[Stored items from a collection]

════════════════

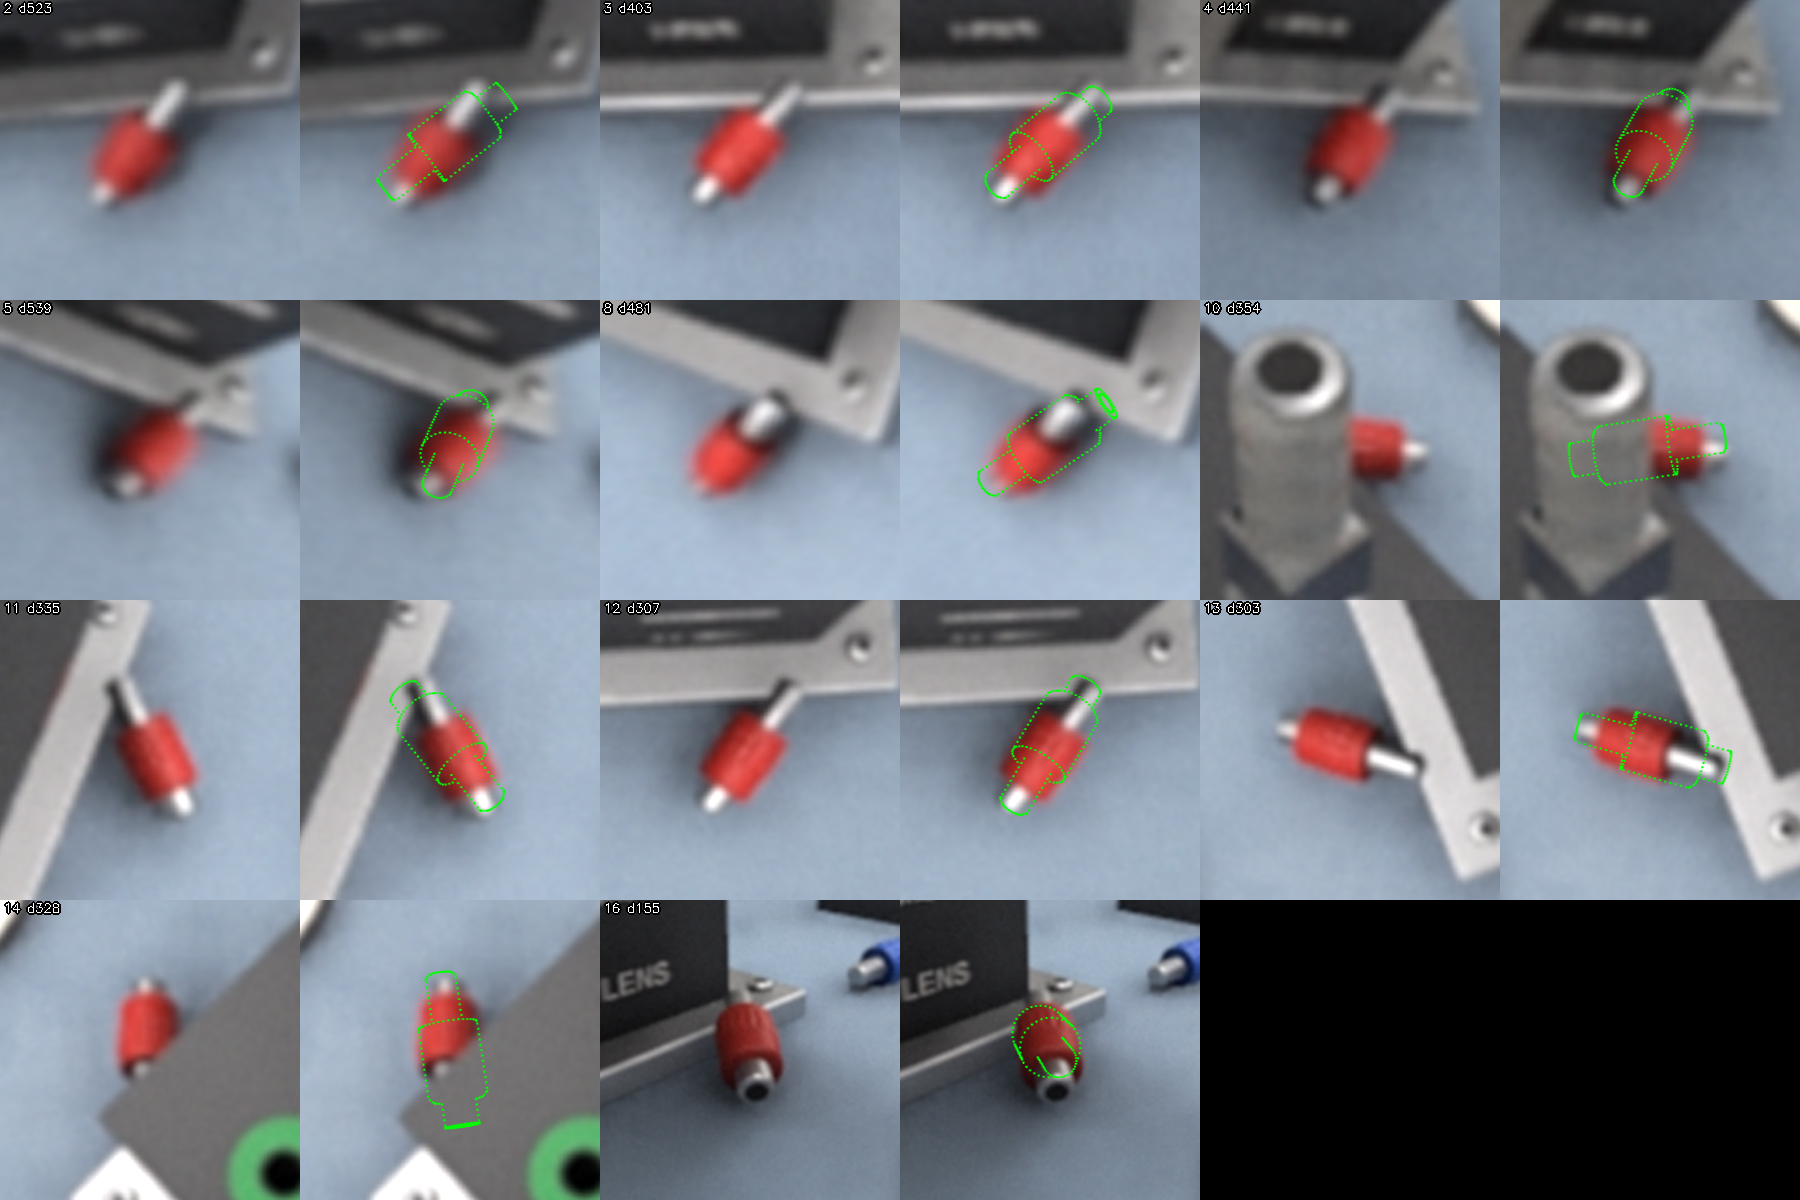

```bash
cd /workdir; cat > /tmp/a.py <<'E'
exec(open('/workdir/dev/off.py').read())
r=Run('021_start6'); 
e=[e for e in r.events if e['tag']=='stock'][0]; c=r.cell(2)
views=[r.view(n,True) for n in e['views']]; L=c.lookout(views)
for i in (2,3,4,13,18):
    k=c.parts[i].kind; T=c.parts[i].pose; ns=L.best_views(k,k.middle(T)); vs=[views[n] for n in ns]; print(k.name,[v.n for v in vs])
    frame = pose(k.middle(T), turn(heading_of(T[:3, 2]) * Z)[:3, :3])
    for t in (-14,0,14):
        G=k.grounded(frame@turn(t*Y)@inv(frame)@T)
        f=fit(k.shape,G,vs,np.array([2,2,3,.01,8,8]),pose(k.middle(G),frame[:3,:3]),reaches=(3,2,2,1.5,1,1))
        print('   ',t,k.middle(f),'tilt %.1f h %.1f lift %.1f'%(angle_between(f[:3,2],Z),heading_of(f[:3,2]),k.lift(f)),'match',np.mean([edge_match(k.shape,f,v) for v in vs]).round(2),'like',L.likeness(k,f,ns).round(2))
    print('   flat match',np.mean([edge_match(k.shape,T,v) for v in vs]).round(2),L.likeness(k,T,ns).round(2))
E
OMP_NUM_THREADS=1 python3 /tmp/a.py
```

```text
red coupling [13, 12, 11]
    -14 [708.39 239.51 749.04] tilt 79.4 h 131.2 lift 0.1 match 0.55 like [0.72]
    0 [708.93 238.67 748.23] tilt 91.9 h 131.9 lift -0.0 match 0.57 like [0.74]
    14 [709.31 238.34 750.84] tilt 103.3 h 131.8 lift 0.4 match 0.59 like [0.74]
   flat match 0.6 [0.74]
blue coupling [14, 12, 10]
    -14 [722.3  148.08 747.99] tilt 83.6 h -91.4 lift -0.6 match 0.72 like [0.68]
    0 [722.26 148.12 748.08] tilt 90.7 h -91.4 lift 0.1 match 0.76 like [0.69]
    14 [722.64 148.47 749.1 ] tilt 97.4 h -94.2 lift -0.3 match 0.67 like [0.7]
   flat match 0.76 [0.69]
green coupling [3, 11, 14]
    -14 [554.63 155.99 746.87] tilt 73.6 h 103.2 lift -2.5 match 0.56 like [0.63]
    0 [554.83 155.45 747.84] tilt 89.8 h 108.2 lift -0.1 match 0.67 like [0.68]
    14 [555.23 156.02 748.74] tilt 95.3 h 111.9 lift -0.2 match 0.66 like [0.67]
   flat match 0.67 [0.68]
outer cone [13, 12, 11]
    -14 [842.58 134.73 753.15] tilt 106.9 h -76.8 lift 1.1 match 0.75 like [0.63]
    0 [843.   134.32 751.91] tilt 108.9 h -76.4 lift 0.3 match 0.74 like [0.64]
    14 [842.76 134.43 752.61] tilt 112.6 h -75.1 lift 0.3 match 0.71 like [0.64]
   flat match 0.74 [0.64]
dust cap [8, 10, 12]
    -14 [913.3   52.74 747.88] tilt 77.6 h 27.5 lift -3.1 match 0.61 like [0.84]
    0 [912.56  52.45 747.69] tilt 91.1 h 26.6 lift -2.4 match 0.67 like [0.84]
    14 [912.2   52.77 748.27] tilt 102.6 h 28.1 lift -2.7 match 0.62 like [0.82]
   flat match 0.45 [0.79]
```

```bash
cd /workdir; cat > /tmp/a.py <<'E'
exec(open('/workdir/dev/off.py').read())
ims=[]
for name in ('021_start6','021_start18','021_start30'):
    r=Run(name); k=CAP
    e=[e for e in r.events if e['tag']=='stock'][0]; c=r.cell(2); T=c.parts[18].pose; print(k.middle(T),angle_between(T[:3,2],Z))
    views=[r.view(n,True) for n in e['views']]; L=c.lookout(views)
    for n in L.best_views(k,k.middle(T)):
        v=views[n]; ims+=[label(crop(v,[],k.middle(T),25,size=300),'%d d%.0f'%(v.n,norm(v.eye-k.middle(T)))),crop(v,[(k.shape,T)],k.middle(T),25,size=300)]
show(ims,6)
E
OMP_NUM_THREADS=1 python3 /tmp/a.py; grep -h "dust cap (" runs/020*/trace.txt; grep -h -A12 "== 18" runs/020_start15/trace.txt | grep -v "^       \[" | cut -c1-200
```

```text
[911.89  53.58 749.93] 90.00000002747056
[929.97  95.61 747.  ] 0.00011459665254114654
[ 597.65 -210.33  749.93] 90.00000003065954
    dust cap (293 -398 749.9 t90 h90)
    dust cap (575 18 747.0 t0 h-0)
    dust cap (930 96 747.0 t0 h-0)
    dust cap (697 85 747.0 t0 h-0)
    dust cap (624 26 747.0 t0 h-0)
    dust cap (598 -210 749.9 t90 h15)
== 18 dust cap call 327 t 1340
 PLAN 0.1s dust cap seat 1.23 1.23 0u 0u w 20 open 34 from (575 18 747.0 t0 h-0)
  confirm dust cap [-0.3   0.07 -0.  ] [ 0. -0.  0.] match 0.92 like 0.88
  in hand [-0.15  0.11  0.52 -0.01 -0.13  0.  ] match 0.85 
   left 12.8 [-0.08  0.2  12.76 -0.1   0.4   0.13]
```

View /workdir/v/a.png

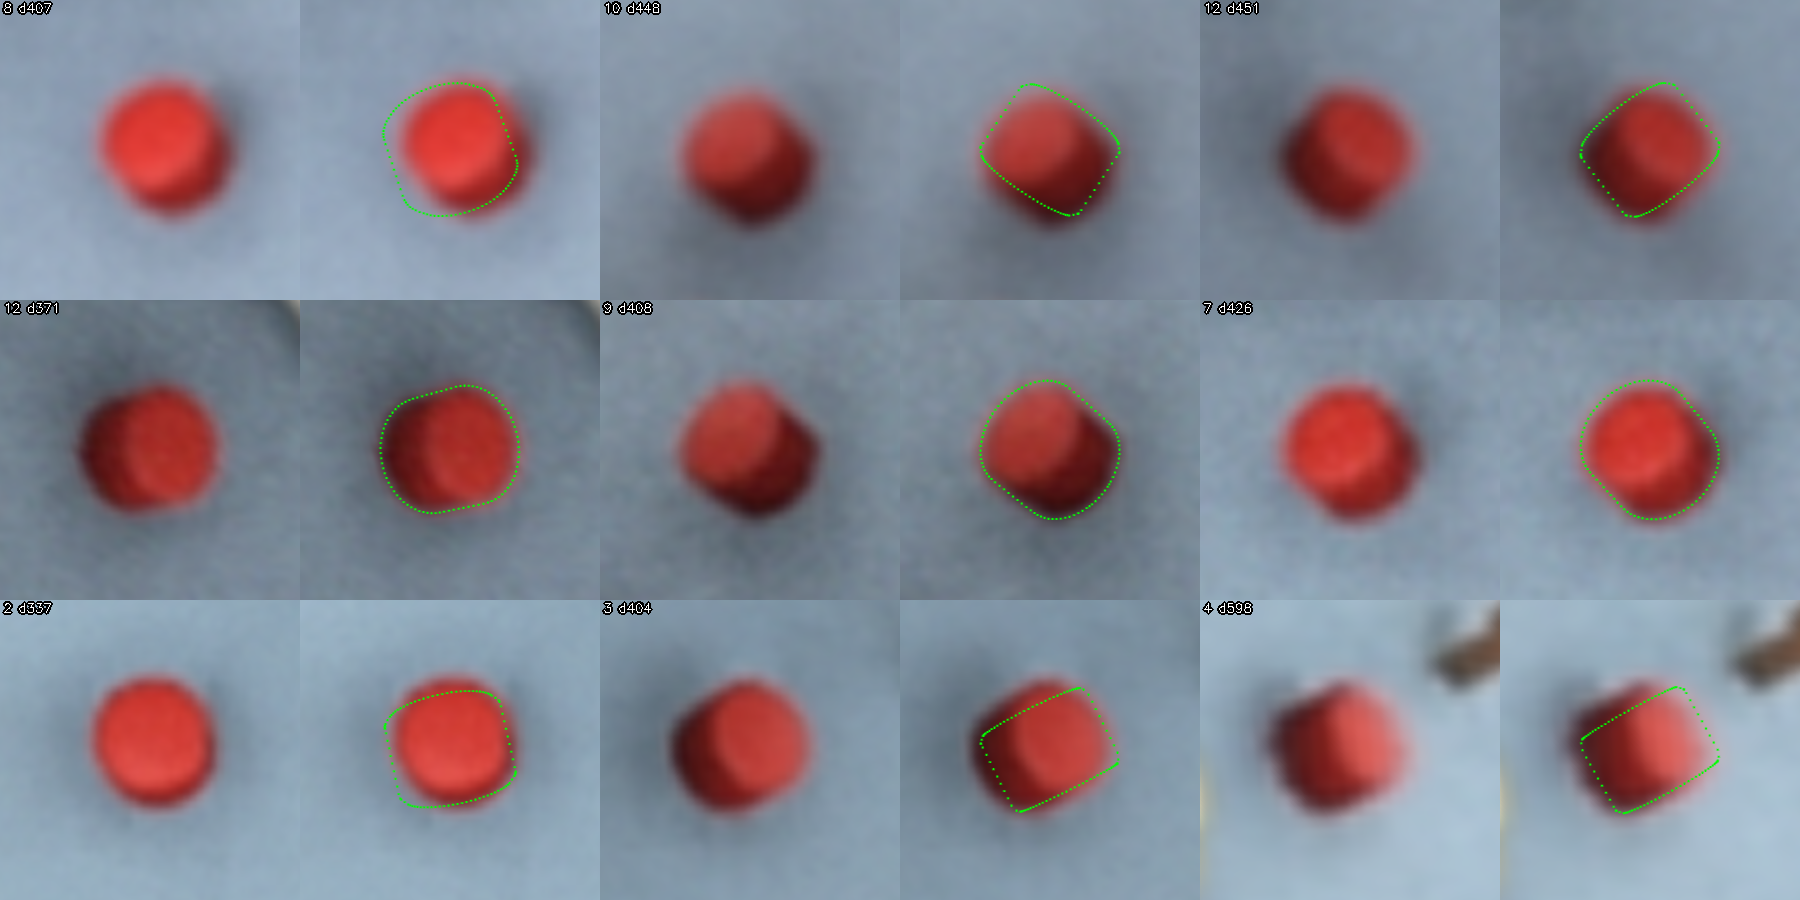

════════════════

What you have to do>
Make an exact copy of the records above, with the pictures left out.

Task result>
```bash
cd /workdir; cat > /tmp/a.py <<'E'
exec(open('/workdir/dev/off.py').read())
r=Run('021_start6'); 
e=[e for e in r.events if e['tag']=='stock'][0]; c=r.cell(2)
views=[r.view(n,True) for n in e['views']]; L=c.lookout(views)
for i in (2,3,4,13,18):
    k=c.parts[i].kind; T=c.parts[i].pose; ns=L.best_views(k,k.middle(T)); vs=[views[n] for n in ns]; print(k.name,[v.n for v in vs])
    frame = pose(k.middle(T), turn(heading_of(T[:3, 2]) * Z)[:3, :3])
    for t in (-14,0,14):
        G=k.grounded(frame@turn(t*Y)@inv(frame)@T)
        f=fit(k.shape,G,vs,np.array([2,2,3,.01,8,8]),pose(k.middle(G),frame[:3,:3]),reaches=(3,2,2,1.5,1,1))
        print('   ',t,k.middle(f),'tilt %.1f h %.1f lift %.1f'%(angle_between(f[:3,2],Z),heading_of(f[:3,2]),k.lift(f)),'match',np.mean([edge_match(k.shape,f,v) for v in vs]).round(2),'like',L.likeness(k,f,ns).round(2))
    print('   flat match',np.mean([edge_match(k.shape,T,v) for v in vs]).round(2),L.likeness(k,T,ns).round(2))
E
OMP_NUM_THREADS=1 python3 /tmp/a.py
```

```text
red coupling [13, 12, 11]
    -14 [708.39 239.51 749.04] tilt 79.4 h 131.2 lift 0.1 match 0.55 like [0.72]
    0 [708.93 238.67 748.23] tilt 91.9 h 131.9 lift -0.0 match 0.57 like [0.74]
    14 [709.31 238.34 750.84] tilt 103.3 h 131.8 lift 0.4 match 0.59 like [0.74]
   flat match 0.6 [0.74]
blue coupling [14, 12, 10]
    -14 [722.3  148.08 747.99] tilt 83.6 h -91.4 lift -0.6 match 0.72 like [0.68]
    0 [722.26 148.12 748.08] tilt 90.7 h -91.4 lift 0.1 match 0.76 like [0.69]
    14 [722.64 148.47 749.1 ] tilt 97.4 h -94.2 lift -0.3 match 0.67 like [0.7]
   flat match 0.76 [0.69]
green coupling [3, 11, 14]
    -14 [554.63 155.99 746.87] tilt 73.6 h 103.2 lift -2.5 match 0.56 like [0.63]
    0 [554.83 155.45 747.84] tilt 89.8 h 108.2 lift -0.1 match 0.67 like [0.68]
    14 [555.23 156.02 748.74] tilt 95.3 h 111.9 lift -0.2 match 0.66 like [0.67]
   flat match 0.67 [0.68]
outer cone [13, 12, 11]
    -14 [842.58 134.73 753.15] tilt 106.9 h -76.8 lift 1.1 match 0.75 like [0.63]
    0 [843.   134.32 751.91] tilt 108.9 h -76.4 lift 0.3 match 0.74 like [0.64]
    14 [842.76 134.43 752.61] tilt 112.6 h -75.1 lift 0.3 match 0.71 like [0.64]
   flat match 0.74 [0.64]
dust cap [8, 10, 12]
    -14 [913.3   52.74 747.88] tilt 77.6 h 27.5 lift -3.1 match 0.61 like [0.84]
    0 [912.56  52.45 747.69] tilt 91.1 h 26.6 lift -2.4 match 0.67 like [0.84]
    14 [912.2   52.77 748.27] tilt 102.6 h 28.1 lift -2.7 match 0.62 like [0.82]
   flat match 0.45 [0.79]
```

```bash
cd /workdir; cat > /tmp/a.py <<'E'
exec(open('/workdir/dev/off.py').read())
ims=[]
for name in ('021_start6','021_start18','021_start30'):
    r=Run(name); k=CAP
    e=[e for e in r.events if e['tag']=='stock'][0]; c=r.cell(2); T=c.parts[18].pose; print(k.middle(T),angle_between(T[:3,2],Z))
    views=[r.view(n,True) for n in e['views']]; L=c.lookout(views)
    for n in L.best_views(k,k.middle(T)):
        v=views[n]; ims+=[label(crop(v,[],k.middle(T),25,size=300),'%d d%.0f'%(v.n,norm(v.eye-k.middle(T)))),crop(v,[(k.shape,T)],k.middle(T),25,size=300)]
show(ims,6)
E
OMP_NUM_THREADS=1 python3 /tmp/a.py; grep -h "dust cap (" runs/020*/trace.txt; grep -h -A12 "== 18" runs/020_start15/trace.txt | grep -v "^       \[" | cut -c1-200
```

```text
[911.89  53.58 749.93] 90.00000002747056
[929.97  95.61 747.  ] 0.00011459665254114654
[ 597.65 -210.33  749.93] 90.00000003065954
    dust cap (293 -398 749.9 t90 h90)
    dust cap (575 18 747.0 t0 h-0)
    dust cap (930 96 747.0 t0 h-0)
    dust cap (697 85 747.0 t0 h-0)
    dust cap (624 26 747.0 t0 h-0)
    dust cap (598 -210 749.9 t90 h15)
== 18 dust cap call 327 t 1340
 PLAN 0.1s dust cap seat 1.23 1.23 0u 0u w 20 open 34 from (575 18 747.0 t0 h-0)
  confirm dust cap [-0.3   0.07 -0.  ] [ 0. -0.  0.] match 0.92 like 0.88
  in hand [-0.15  0.11  0.52 -0.01 -0.13  0.  ] match 0.85 
   left 12.8 [-0.08  0.2  12.76 -0.1   0.4   0.13]
```

View /workdir/v/a.png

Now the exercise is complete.